Jackson stays on $20 at least to 2026

Andrew Jackson’s place on the $20 bill is secure at least until 2026. Abolitionist Harriet Tubman was supposed to replace him by 2020, the 100th anniversary year of women’s right…

Andrew Jackson has been on federal paper money for more than 100 years. His tenure has just gotten longer.

Andrew Jackson’s place on the $20 bill is secure at least until 2026.

Abolitionist Harriet Tubman was supposed to replace him by 2020, the 100th anniversary year of women’s right to vote.

However, that will not now be the case.

Delays in approving a final design are blamed by the nation’s paper money factory, the Bureau of Engraving and Printing.

Putting Tubman on the $20 was a decision made in 2016 by Barack Obama’s Treasury secretary, Jack Lew.

That decision was a fall back for Lew, who originally had determined to kick Alexander Hamilton off the $10. But that blew up in his face.

Public outcry, inspired in part by the popular Broadway play “Hamilton,” saved the country’s first Treasury secretary from numismatic exile.

President Jackson was then chosen for eviction.

Lew also determined that the backsides of the $10 and $5 were also to be altered in a sequential process.

He decided to put five women’s rights activists on the back of a new $10: Sojourner Truth, Lucretia Mott, Susan B. Anthony, Alice Paul and Elizabeth Cady Stanton.

Martin Luther King Jr. and his “I Have A Dream” speech delivered in 1963 at the Lincoln Memorial was to be the theme of the new back for the $5.

However, it takes years under the best of circumstances to implement changes to American paper money.

The whole point of changing designs is to make paper money more secure against counterfeiters by embedding more security features in the notes.

Changing a portrait is technically easy to throw into the mix.
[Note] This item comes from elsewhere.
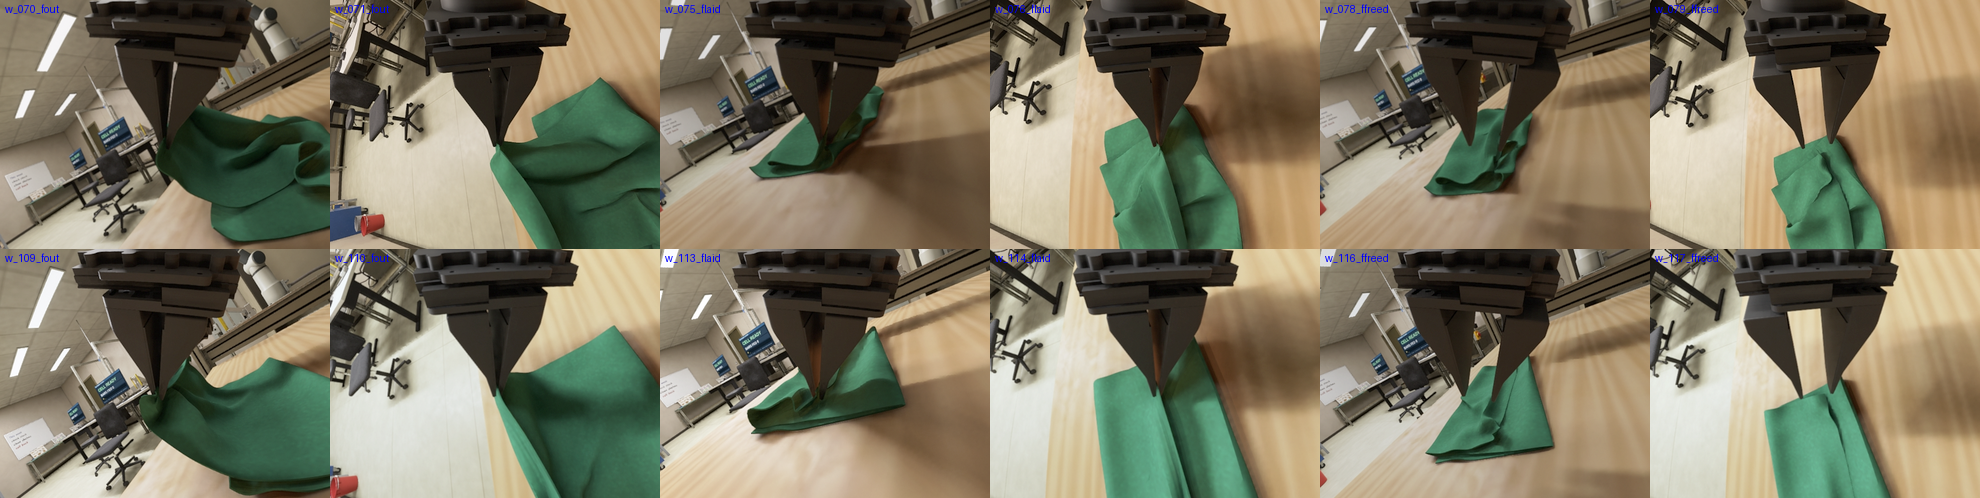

Tubman was selected for a role on paper money by a national campaign in 2015 conducted by womenon20s.org.

They conducted an online vote from among many historical figures.

Tubman narrowly won over runner-up Eleanor Roosevelt.

After Lew’s decision, Jackson’s star has been in the ascendant.

President Donald J. Trump has put a portrait of the nation’s seventh President in the Oval Office.

The currently announced delay could be a precursor to outright cancelation of the Tubman portrait.

It would simply be one more change in the flow of events since 2015.